Hello need help basically when a user log on it will put the time and date in the Seen column on MySQL, so when a user log off or close the browser it should show user is offline and when they on it should say user is online.
<?
$username = $_SESSION['membersusername'];
if(isset($username)){
mysql_query("UPDATE users SET seen=NOW() WHERE username='$username'");
}
?>
And the I think AJAX?
<?
$sql=mysql_query("SELECT seen FROM users");
while($rows=mysql_fetch_array($sql)){
$seen=$rows['seen'];
if ( $seen < date("Y-m-d H:i:s",strtotime('-20 seconds', time()))){
echo "User Is offline";
}else{
echo "User is online";
}
}
?>
When I do the above code it does this... http://prntscr.com/2sd7fb
Can anyone help?
in ajax code put below code.I think it would be helpful.
<?
$sql=mysql_query("SELECT seen FROM users WHERE username='$username'");
while($rows=mysql_fetch_array($sql)){
$seen=$rows['seen'];
if ( $seen < date("Y-m-d H:i:s",strtotime('-20 seconds', time()))){
echo "User Is offline";
}else{
echo "User is online";
}
}
?>
For doing AJAX you need Javascript, there are many useful resources around the web.

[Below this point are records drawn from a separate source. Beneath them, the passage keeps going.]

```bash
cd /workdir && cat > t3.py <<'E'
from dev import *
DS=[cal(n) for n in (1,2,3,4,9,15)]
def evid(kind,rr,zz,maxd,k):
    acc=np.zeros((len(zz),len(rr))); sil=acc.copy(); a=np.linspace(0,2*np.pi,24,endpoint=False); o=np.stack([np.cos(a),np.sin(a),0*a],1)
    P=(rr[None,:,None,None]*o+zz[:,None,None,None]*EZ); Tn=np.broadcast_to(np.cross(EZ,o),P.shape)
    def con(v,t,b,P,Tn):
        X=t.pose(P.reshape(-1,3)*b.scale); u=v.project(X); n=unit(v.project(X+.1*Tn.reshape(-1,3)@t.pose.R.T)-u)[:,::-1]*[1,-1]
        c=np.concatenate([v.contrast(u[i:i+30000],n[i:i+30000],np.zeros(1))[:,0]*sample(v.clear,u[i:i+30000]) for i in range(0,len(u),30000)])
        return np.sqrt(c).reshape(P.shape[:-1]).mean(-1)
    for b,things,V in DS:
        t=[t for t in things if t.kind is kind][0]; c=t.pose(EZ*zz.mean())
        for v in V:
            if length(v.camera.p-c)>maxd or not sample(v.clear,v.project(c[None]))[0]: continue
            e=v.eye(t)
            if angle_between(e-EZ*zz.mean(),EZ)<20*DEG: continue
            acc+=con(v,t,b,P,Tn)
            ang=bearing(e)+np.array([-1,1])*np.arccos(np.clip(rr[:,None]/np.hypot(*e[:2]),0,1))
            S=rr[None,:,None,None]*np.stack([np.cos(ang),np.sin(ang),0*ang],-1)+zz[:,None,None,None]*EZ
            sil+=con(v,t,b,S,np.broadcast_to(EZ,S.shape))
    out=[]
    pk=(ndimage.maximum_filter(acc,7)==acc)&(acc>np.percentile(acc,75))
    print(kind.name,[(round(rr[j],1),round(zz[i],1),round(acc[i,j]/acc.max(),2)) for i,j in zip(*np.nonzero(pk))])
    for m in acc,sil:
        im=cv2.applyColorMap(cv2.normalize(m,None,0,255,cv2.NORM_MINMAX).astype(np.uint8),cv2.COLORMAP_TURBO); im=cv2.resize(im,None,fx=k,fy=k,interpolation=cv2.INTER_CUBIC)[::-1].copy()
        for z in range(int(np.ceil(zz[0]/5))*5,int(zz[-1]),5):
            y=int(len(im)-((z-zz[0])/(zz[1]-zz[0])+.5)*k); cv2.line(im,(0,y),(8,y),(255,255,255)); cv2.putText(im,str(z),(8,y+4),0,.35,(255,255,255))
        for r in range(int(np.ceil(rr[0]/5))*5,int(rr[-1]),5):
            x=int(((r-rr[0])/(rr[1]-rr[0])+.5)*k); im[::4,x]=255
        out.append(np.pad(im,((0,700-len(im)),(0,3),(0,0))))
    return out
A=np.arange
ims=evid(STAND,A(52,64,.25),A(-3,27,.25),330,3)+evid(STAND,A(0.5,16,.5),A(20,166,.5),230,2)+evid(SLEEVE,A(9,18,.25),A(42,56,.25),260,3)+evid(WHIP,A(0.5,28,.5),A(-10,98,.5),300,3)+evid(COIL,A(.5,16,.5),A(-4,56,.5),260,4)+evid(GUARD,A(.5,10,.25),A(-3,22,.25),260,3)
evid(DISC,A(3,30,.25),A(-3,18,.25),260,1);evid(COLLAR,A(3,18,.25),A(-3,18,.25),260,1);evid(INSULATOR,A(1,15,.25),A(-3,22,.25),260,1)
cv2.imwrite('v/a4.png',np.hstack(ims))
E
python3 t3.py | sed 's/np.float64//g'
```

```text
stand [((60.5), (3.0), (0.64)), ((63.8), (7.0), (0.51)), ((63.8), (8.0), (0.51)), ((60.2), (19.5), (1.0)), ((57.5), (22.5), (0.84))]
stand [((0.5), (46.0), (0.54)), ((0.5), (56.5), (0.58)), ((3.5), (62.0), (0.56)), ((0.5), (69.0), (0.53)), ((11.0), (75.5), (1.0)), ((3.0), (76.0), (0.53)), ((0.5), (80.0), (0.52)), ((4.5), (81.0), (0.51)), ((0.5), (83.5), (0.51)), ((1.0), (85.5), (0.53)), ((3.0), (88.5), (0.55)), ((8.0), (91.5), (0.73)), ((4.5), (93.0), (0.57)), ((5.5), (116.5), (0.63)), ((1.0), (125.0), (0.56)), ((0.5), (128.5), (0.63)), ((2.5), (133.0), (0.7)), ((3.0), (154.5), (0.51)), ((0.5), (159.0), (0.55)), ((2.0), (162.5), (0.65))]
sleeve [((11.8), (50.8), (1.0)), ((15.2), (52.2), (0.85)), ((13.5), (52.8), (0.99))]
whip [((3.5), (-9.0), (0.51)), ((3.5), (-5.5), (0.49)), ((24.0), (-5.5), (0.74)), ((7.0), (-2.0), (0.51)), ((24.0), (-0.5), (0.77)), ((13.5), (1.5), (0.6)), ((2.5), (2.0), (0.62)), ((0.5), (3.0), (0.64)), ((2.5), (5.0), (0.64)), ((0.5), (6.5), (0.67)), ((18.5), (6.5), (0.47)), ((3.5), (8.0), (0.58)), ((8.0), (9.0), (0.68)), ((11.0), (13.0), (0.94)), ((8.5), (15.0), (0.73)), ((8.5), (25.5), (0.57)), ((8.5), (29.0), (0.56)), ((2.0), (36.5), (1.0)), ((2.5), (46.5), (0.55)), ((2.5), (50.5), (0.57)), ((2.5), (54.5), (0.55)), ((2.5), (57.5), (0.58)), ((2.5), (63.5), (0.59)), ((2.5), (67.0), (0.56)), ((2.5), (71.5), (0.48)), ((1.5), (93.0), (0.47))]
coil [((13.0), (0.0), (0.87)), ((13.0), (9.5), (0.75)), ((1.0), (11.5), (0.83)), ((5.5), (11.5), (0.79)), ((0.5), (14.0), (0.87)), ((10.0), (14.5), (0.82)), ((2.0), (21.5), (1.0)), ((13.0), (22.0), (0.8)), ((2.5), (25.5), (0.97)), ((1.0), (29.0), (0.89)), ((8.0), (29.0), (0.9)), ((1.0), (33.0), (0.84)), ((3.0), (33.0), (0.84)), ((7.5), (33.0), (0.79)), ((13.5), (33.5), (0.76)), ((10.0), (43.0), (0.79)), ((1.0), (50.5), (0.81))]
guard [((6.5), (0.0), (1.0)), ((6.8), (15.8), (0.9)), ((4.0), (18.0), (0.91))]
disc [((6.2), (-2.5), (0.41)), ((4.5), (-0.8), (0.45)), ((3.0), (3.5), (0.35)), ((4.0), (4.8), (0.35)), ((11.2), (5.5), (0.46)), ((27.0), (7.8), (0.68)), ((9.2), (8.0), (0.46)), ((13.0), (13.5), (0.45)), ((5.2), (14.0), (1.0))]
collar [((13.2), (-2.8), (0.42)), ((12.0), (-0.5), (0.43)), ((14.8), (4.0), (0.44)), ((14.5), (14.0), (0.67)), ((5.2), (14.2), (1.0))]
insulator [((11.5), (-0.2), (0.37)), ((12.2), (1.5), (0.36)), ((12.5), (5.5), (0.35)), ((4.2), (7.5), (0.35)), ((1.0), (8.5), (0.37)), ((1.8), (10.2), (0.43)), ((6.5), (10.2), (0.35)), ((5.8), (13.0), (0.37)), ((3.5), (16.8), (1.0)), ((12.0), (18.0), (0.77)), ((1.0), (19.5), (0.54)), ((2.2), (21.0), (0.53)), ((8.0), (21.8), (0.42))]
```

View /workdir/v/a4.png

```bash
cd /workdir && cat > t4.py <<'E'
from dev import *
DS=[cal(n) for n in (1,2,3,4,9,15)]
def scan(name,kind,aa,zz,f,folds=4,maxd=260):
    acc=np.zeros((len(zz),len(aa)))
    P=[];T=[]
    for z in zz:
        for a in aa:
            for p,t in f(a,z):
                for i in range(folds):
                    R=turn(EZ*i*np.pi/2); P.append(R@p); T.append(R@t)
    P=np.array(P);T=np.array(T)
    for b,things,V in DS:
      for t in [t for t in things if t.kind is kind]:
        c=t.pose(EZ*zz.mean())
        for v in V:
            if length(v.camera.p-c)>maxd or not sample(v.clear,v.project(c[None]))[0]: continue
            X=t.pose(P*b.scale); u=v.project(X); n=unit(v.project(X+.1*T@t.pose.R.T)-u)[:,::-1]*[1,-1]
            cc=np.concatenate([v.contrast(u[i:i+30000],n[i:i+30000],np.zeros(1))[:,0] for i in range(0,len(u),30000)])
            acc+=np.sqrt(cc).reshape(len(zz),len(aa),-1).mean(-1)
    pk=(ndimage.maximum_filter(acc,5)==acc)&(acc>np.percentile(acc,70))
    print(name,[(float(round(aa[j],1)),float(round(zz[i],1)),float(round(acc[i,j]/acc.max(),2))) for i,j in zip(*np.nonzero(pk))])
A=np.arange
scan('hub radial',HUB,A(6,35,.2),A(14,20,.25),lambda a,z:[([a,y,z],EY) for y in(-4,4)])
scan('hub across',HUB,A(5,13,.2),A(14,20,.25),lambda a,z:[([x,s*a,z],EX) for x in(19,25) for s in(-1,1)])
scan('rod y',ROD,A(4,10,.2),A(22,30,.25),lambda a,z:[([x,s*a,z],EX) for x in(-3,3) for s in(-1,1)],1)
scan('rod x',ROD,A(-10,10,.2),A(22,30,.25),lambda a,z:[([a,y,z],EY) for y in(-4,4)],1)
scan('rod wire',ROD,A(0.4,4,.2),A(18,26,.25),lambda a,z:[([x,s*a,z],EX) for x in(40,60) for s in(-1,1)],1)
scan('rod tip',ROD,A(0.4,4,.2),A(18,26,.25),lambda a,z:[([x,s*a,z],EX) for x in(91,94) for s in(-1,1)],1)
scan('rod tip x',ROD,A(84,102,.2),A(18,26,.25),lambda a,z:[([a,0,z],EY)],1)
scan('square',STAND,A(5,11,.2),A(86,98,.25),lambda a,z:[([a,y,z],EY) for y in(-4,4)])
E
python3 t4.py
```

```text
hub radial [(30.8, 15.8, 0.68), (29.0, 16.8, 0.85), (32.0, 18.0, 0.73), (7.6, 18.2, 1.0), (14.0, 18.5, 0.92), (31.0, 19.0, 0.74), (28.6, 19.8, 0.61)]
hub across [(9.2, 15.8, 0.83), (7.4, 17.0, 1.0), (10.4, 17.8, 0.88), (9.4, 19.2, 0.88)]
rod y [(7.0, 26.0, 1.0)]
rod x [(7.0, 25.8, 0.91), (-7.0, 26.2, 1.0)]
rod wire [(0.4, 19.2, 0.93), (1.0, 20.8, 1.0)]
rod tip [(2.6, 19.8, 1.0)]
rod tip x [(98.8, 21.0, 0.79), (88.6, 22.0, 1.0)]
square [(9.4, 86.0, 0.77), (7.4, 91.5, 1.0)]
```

It is common to use a ready cross-browser implementation, such as JQuery instead of implementing it oneself since it is a daunting task. But for starters, you could try out a simple demo and learn from it: W3Schools ajax try-it
P.S. The SQL query you're using is vulnerable to something called SQL-injection and a malicious person could exploit it to cause serious harm to your DB. Please see: mysqli and learn about prepared statements.